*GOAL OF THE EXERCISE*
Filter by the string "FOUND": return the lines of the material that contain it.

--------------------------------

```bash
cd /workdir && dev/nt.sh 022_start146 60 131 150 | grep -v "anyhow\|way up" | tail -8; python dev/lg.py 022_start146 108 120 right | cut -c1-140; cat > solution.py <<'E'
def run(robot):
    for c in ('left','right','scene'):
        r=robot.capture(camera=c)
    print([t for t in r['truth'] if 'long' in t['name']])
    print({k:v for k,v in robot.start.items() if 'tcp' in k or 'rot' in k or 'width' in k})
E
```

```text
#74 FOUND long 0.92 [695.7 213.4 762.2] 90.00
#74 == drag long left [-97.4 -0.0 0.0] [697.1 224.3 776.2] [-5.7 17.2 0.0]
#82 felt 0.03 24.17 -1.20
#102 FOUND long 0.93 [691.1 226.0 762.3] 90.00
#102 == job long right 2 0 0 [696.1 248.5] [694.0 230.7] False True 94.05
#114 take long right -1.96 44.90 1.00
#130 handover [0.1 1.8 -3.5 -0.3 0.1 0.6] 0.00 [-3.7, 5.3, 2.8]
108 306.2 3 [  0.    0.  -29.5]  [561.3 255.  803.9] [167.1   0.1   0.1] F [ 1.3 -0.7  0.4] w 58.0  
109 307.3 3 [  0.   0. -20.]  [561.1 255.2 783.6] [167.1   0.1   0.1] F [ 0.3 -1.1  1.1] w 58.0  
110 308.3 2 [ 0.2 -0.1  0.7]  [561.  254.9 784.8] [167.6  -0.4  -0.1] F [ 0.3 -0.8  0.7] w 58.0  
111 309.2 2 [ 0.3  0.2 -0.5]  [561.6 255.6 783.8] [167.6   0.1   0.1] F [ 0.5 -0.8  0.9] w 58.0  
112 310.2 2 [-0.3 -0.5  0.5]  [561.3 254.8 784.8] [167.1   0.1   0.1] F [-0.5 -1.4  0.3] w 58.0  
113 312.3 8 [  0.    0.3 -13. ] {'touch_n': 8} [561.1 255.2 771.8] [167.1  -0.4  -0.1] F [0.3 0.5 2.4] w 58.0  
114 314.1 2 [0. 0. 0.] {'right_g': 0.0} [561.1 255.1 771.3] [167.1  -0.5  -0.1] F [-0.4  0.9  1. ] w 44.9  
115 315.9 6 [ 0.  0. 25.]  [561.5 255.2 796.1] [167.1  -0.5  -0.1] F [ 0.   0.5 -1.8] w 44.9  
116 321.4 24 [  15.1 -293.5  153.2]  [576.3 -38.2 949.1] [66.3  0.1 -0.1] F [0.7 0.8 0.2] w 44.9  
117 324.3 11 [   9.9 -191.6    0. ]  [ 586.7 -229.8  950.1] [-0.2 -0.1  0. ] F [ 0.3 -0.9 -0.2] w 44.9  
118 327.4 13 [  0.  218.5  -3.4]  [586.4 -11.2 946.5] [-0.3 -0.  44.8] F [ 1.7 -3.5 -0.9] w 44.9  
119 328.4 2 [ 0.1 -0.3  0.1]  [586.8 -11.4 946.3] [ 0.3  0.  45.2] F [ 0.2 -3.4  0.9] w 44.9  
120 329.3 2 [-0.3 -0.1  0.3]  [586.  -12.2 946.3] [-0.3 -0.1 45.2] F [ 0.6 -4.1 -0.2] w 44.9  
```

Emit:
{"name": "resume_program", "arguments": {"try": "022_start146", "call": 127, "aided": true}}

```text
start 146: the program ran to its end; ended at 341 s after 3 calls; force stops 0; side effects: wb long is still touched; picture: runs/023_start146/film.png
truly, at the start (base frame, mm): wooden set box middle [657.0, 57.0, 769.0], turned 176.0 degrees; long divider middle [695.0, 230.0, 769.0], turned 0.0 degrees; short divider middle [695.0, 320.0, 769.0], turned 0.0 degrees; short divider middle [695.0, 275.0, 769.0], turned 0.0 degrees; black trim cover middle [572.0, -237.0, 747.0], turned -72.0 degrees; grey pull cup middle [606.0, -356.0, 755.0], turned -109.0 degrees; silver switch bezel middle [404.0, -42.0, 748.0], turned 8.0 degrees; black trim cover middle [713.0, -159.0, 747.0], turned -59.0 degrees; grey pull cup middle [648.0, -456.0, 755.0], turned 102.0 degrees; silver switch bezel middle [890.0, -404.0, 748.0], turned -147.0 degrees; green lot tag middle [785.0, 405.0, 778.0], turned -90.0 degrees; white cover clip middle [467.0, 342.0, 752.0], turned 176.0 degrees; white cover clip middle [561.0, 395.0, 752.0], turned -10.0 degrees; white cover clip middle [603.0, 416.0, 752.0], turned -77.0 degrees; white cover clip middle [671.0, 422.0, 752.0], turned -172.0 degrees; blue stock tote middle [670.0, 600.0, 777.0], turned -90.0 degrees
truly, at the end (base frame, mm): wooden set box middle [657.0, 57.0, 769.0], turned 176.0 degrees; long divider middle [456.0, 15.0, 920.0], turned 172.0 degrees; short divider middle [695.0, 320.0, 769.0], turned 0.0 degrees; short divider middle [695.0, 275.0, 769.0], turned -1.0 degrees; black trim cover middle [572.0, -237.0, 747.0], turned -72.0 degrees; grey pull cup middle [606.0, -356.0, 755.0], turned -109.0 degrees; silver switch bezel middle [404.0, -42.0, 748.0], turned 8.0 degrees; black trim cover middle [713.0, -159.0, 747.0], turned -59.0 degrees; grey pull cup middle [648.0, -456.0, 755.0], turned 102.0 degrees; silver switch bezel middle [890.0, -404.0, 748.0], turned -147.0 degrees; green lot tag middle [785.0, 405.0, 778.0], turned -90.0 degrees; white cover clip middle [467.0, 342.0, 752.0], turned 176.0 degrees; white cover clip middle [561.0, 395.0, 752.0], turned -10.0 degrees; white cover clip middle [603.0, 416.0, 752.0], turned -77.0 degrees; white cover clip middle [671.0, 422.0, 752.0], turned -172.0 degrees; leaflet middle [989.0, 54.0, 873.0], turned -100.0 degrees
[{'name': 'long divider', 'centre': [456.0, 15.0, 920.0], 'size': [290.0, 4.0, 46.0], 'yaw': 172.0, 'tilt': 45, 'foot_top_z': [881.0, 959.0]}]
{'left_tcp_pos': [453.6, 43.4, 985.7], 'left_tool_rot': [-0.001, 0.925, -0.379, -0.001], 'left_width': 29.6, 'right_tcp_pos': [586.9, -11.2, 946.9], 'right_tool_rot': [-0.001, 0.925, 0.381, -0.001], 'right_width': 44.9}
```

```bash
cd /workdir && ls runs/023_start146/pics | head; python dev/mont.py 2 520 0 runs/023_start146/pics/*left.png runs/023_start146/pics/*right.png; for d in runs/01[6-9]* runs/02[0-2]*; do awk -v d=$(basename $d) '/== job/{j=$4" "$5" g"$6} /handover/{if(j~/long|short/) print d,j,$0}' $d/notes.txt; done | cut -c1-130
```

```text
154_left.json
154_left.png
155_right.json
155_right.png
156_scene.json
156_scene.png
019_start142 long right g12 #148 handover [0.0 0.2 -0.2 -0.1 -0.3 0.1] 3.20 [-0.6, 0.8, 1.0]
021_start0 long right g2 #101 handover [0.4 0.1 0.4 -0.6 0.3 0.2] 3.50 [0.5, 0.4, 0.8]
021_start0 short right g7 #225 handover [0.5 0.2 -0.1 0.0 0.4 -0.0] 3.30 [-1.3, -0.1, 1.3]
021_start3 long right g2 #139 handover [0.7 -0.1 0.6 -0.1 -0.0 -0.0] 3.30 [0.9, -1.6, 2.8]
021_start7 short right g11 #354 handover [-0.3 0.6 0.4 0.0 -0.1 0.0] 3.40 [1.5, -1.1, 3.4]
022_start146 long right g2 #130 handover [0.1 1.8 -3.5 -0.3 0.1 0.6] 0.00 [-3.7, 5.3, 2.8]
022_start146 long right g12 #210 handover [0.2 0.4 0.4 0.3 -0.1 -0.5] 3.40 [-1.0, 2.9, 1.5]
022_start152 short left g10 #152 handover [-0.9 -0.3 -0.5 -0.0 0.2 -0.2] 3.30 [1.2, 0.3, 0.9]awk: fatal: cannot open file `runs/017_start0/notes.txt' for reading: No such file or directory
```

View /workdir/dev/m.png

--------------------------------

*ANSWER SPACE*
#74 FOUND long 0.92 [695.7 213.4 762.2] 90.00
#102 FOUND long 0.93 [691.1 226.0 762.3] 90.00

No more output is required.